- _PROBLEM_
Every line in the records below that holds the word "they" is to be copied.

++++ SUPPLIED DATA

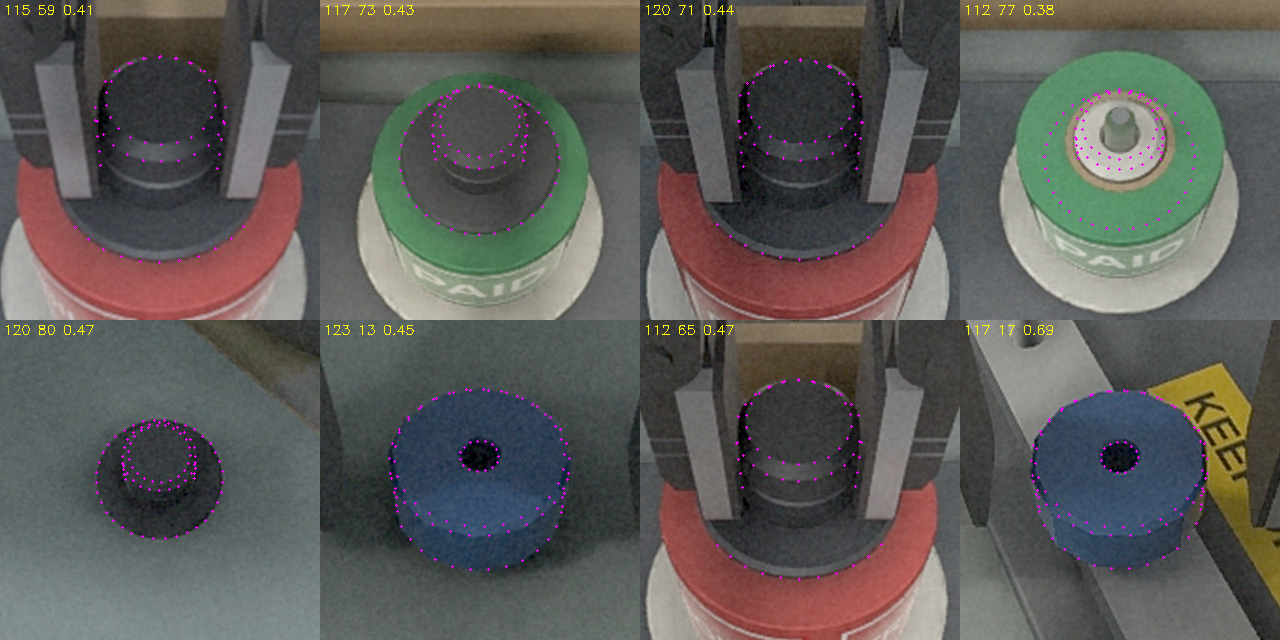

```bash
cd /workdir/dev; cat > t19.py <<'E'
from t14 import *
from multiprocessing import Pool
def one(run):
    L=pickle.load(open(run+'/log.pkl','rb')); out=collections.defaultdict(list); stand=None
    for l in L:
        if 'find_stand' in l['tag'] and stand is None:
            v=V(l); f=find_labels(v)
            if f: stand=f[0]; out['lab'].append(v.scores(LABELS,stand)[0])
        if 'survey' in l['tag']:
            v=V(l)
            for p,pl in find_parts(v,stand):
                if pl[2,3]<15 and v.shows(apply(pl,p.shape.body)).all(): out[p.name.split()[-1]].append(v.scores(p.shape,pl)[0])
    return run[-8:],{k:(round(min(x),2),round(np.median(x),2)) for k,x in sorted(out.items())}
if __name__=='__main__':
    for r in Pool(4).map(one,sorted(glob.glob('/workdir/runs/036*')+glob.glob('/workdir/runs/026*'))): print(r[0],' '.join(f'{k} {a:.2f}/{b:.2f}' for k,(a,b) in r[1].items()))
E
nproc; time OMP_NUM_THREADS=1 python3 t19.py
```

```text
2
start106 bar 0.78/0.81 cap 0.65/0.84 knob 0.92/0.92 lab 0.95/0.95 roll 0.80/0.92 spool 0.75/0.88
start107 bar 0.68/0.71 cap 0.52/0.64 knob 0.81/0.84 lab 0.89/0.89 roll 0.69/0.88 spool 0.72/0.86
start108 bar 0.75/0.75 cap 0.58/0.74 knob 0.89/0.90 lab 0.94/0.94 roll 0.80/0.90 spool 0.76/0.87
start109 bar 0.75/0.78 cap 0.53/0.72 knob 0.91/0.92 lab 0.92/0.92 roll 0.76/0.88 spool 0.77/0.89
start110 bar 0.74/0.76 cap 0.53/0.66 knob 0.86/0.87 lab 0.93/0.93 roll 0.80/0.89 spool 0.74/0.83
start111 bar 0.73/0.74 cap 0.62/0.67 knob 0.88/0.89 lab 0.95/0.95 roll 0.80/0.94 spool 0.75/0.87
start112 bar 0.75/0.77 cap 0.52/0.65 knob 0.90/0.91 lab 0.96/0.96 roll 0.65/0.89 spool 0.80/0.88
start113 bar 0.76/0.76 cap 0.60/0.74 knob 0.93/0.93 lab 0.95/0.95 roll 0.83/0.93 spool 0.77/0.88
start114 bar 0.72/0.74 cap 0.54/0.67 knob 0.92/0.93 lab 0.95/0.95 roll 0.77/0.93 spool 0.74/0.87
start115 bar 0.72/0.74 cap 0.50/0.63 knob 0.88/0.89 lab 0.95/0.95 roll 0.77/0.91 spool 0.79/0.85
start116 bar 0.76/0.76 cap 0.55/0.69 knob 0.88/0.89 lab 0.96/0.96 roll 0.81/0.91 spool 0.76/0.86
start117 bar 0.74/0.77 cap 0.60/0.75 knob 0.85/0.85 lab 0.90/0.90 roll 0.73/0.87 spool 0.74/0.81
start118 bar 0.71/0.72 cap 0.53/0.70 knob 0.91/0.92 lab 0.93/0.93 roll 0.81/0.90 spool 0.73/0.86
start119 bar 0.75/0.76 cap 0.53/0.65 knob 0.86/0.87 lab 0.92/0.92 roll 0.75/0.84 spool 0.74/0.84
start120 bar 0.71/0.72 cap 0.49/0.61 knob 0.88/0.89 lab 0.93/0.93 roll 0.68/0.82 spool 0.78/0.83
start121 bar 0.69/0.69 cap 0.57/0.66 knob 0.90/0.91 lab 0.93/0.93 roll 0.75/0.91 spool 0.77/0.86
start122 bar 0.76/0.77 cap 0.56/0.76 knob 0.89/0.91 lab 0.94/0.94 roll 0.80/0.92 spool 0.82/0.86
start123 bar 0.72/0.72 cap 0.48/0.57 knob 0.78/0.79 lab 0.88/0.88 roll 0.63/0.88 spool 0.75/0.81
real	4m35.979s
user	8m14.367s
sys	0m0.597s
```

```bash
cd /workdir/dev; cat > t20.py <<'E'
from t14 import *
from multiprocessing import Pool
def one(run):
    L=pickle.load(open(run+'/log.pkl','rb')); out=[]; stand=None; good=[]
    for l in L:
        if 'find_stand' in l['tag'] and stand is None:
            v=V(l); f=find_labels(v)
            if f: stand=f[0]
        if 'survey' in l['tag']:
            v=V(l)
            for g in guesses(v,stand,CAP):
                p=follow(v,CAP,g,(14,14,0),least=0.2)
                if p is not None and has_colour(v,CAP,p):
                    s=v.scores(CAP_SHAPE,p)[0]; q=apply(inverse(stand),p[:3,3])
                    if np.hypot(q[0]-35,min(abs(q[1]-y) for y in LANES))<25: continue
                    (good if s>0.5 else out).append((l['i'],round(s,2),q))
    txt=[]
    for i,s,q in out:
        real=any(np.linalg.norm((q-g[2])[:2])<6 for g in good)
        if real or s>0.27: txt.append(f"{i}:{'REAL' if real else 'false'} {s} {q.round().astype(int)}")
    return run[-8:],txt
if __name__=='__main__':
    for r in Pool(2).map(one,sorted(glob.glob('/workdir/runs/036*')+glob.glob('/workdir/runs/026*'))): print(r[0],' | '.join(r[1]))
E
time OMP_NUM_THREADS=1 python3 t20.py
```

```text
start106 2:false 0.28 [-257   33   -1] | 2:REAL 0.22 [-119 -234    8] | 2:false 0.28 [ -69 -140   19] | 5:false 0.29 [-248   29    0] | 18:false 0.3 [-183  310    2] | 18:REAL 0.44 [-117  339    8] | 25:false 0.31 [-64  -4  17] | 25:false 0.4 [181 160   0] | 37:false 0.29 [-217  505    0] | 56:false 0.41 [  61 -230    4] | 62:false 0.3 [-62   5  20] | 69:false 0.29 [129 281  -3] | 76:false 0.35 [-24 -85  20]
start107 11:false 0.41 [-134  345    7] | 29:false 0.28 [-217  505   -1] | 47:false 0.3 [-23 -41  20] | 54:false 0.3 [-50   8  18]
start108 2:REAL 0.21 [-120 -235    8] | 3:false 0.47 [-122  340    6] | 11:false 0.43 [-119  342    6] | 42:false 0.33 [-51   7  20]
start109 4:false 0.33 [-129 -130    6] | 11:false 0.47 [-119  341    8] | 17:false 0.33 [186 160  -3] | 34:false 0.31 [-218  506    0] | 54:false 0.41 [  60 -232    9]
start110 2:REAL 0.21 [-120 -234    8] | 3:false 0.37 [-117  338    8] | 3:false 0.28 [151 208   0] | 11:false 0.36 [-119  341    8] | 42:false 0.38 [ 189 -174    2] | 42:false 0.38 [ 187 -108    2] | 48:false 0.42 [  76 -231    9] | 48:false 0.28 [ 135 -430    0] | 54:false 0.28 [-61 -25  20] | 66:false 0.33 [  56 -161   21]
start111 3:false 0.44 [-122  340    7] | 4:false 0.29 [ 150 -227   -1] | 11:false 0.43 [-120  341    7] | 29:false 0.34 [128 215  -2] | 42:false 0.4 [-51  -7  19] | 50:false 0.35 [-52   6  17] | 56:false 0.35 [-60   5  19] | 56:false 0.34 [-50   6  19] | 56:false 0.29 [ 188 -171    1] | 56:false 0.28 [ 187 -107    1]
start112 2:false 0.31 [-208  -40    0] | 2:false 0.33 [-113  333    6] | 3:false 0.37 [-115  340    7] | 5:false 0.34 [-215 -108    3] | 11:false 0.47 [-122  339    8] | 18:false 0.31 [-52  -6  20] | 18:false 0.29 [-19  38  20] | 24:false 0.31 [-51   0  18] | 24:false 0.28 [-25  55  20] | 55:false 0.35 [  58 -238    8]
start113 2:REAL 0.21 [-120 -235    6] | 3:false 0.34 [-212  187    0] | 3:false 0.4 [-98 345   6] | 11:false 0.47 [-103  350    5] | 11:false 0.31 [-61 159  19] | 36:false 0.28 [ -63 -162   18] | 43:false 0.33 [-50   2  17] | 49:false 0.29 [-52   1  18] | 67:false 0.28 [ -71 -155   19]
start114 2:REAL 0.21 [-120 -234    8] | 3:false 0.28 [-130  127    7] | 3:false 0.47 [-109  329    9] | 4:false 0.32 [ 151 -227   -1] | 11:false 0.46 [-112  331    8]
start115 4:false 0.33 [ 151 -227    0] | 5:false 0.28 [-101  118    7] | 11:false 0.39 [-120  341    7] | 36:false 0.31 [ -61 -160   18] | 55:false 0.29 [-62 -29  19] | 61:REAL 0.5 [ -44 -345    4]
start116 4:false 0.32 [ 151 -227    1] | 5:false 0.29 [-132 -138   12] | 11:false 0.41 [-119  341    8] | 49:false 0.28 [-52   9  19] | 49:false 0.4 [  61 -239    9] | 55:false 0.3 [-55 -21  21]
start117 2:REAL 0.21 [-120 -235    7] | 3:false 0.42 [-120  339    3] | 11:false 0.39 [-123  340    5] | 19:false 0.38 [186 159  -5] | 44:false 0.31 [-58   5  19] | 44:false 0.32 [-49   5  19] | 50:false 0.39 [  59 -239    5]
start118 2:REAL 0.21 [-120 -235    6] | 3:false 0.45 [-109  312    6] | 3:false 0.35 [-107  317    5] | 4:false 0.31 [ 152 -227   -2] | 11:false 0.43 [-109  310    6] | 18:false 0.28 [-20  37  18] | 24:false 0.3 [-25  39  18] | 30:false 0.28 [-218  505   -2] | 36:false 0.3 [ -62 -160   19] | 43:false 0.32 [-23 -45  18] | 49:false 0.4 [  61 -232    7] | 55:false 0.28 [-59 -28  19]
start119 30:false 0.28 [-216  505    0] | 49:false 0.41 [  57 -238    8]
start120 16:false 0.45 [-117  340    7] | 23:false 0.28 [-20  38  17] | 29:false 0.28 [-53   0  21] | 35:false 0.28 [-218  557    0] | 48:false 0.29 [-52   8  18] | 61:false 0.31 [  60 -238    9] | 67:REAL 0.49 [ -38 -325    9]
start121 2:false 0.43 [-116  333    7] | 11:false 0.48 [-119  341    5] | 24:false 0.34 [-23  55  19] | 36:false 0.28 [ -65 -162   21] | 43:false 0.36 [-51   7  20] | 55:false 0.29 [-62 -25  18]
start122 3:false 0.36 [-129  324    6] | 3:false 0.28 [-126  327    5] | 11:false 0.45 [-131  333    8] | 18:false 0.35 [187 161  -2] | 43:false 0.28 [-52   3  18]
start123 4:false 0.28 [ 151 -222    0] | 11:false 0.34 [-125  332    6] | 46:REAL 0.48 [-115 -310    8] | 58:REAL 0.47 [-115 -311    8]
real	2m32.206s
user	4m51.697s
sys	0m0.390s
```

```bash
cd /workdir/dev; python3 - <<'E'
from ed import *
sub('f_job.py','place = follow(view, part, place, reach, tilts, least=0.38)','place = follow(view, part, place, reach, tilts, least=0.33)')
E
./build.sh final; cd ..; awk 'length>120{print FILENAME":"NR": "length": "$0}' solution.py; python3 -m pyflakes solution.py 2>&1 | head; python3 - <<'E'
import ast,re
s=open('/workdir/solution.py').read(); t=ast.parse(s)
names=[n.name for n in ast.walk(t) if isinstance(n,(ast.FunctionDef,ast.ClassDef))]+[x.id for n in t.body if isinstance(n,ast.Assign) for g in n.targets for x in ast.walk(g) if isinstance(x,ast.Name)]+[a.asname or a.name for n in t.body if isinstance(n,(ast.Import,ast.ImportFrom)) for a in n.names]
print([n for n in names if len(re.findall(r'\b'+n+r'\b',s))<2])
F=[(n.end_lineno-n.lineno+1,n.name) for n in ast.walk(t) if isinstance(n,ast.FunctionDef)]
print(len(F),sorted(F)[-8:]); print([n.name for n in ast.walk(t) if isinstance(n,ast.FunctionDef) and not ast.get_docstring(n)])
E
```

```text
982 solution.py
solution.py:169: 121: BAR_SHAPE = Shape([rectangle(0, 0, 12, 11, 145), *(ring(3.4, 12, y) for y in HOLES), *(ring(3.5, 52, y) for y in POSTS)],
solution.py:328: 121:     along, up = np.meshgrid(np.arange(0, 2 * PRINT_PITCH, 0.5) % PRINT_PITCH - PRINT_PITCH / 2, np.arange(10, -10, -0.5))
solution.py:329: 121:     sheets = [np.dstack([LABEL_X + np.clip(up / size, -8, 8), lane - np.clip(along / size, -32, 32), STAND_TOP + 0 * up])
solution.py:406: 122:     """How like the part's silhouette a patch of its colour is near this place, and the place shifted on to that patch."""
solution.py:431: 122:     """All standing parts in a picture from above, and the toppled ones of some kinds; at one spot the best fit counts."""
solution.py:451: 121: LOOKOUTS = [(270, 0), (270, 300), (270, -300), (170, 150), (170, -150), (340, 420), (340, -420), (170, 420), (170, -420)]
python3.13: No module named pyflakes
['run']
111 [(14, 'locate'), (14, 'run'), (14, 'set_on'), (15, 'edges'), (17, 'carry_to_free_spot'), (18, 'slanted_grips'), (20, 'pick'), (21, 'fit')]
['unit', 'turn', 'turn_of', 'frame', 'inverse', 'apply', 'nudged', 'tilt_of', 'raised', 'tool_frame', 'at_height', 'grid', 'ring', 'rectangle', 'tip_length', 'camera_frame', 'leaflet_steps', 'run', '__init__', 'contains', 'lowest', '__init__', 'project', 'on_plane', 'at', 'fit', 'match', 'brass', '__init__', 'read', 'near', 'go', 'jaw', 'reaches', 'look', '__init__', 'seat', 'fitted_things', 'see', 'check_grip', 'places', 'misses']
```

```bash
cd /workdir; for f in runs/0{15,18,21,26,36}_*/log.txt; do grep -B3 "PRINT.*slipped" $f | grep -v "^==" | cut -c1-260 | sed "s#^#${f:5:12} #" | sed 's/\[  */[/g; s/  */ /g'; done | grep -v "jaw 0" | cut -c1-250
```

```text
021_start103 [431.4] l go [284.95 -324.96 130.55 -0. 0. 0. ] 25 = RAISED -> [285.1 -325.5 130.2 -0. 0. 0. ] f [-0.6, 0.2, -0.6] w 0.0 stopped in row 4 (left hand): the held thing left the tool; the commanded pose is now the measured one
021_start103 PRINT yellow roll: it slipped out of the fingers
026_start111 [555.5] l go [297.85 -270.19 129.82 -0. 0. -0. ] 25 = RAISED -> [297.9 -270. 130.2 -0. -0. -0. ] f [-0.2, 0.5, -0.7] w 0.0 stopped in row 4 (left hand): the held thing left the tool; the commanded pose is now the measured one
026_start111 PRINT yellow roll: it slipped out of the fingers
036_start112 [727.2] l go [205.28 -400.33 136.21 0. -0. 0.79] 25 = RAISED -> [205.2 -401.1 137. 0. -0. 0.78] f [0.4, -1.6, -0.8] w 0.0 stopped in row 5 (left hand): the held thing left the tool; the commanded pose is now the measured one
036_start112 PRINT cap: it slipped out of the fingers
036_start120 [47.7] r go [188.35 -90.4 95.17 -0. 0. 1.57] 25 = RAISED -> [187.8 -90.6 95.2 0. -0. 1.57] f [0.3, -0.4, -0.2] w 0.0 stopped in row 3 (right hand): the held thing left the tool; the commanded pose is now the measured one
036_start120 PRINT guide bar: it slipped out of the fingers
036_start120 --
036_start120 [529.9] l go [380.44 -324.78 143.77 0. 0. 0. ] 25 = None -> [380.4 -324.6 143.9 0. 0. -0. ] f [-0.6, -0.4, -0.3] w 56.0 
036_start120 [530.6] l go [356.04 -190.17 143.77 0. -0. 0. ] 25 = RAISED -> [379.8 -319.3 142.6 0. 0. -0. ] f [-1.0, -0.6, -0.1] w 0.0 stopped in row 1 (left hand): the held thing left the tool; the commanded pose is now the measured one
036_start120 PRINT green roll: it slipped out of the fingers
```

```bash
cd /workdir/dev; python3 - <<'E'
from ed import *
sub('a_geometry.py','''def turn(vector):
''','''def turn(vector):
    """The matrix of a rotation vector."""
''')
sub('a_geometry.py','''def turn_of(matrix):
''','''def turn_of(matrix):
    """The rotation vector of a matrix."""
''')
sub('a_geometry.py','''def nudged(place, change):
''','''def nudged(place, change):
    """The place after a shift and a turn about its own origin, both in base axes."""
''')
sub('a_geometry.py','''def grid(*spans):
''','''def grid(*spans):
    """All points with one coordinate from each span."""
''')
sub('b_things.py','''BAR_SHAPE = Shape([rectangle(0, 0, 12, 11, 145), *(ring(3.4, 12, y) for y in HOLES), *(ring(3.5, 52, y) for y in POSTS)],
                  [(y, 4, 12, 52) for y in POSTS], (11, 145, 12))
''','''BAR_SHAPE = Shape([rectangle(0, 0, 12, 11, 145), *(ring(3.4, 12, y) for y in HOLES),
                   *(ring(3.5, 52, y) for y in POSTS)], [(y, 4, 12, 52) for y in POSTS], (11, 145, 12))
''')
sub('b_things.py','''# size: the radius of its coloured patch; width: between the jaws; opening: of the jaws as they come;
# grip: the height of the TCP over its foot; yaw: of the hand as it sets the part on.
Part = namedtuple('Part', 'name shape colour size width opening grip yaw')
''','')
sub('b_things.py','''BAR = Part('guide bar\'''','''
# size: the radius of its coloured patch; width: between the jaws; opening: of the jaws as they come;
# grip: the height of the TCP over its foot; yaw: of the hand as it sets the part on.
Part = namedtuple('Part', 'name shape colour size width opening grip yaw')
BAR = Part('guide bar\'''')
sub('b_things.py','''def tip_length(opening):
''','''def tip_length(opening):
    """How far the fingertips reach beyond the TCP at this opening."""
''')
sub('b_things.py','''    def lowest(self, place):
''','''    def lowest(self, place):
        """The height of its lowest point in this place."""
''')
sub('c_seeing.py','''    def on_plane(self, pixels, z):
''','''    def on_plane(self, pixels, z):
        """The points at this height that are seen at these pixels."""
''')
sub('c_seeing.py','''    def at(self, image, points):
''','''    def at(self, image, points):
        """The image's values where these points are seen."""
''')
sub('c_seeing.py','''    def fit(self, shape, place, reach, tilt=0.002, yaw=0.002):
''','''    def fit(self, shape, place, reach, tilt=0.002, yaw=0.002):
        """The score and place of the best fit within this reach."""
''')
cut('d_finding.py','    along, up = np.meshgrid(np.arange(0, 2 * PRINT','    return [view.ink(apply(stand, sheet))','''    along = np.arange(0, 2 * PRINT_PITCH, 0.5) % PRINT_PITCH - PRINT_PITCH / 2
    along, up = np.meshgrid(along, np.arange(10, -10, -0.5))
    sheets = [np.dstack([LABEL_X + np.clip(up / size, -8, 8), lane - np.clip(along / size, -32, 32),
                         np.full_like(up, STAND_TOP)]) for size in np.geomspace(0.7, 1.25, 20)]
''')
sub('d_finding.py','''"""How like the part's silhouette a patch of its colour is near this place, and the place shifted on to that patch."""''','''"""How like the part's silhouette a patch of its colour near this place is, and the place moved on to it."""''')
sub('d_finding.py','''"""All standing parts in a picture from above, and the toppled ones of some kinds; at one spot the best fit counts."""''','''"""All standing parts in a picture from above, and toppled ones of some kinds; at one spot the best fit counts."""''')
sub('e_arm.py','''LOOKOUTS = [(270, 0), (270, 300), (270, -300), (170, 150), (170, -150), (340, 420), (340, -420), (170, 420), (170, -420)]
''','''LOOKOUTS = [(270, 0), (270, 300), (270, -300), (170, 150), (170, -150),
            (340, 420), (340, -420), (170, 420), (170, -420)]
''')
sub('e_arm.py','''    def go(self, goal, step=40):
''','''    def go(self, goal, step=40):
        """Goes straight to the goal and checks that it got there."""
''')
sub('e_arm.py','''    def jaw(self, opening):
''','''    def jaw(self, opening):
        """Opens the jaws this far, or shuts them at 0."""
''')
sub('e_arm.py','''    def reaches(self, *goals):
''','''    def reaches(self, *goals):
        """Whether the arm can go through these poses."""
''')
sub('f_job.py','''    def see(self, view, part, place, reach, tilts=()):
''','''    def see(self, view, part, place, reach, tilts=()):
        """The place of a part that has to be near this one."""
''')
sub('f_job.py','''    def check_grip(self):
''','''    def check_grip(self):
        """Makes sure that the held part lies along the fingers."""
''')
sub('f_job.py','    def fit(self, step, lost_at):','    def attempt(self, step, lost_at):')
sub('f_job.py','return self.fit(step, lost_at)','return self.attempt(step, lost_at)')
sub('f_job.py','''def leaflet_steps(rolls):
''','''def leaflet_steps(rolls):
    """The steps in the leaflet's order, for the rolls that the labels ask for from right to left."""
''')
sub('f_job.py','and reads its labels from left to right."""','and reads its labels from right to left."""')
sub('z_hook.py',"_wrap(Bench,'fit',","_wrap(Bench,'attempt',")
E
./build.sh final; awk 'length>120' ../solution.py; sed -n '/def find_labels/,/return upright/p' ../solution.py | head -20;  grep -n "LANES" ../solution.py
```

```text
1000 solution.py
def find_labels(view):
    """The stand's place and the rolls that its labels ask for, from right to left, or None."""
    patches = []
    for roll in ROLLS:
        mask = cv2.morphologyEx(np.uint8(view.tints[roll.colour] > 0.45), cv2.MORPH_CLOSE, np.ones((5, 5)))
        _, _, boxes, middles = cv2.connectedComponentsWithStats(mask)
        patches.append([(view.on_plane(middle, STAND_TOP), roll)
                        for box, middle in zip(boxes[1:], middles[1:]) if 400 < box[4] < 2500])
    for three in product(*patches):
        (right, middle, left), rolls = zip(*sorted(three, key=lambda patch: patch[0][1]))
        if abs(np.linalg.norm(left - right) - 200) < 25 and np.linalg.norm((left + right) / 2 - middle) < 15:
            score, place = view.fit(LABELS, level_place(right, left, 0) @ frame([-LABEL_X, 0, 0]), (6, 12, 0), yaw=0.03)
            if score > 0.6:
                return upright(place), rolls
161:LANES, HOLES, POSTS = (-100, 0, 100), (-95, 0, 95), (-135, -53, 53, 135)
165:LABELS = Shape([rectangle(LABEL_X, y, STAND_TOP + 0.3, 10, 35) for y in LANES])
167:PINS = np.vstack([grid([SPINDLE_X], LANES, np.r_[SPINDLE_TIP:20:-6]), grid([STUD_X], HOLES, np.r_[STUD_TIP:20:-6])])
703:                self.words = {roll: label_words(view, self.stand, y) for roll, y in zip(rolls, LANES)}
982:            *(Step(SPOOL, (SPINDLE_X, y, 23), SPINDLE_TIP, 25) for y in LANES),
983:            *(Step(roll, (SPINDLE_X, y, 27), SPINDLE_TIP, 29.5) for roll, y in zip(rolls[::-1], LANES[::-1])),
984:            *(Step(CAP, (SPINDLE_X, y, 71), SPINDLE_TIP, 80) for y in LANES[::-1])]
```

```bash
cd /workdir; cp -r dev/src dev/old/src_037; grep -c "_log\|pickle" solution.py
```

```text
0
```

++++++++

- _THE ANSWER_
sub('b_things.py','''# size: the radius of its coloured patch; width: between the jaws; opening: of the jaws as they come;
# size: the radius of its coloured patch; width: between the jaws; opening: of the jaws as they come;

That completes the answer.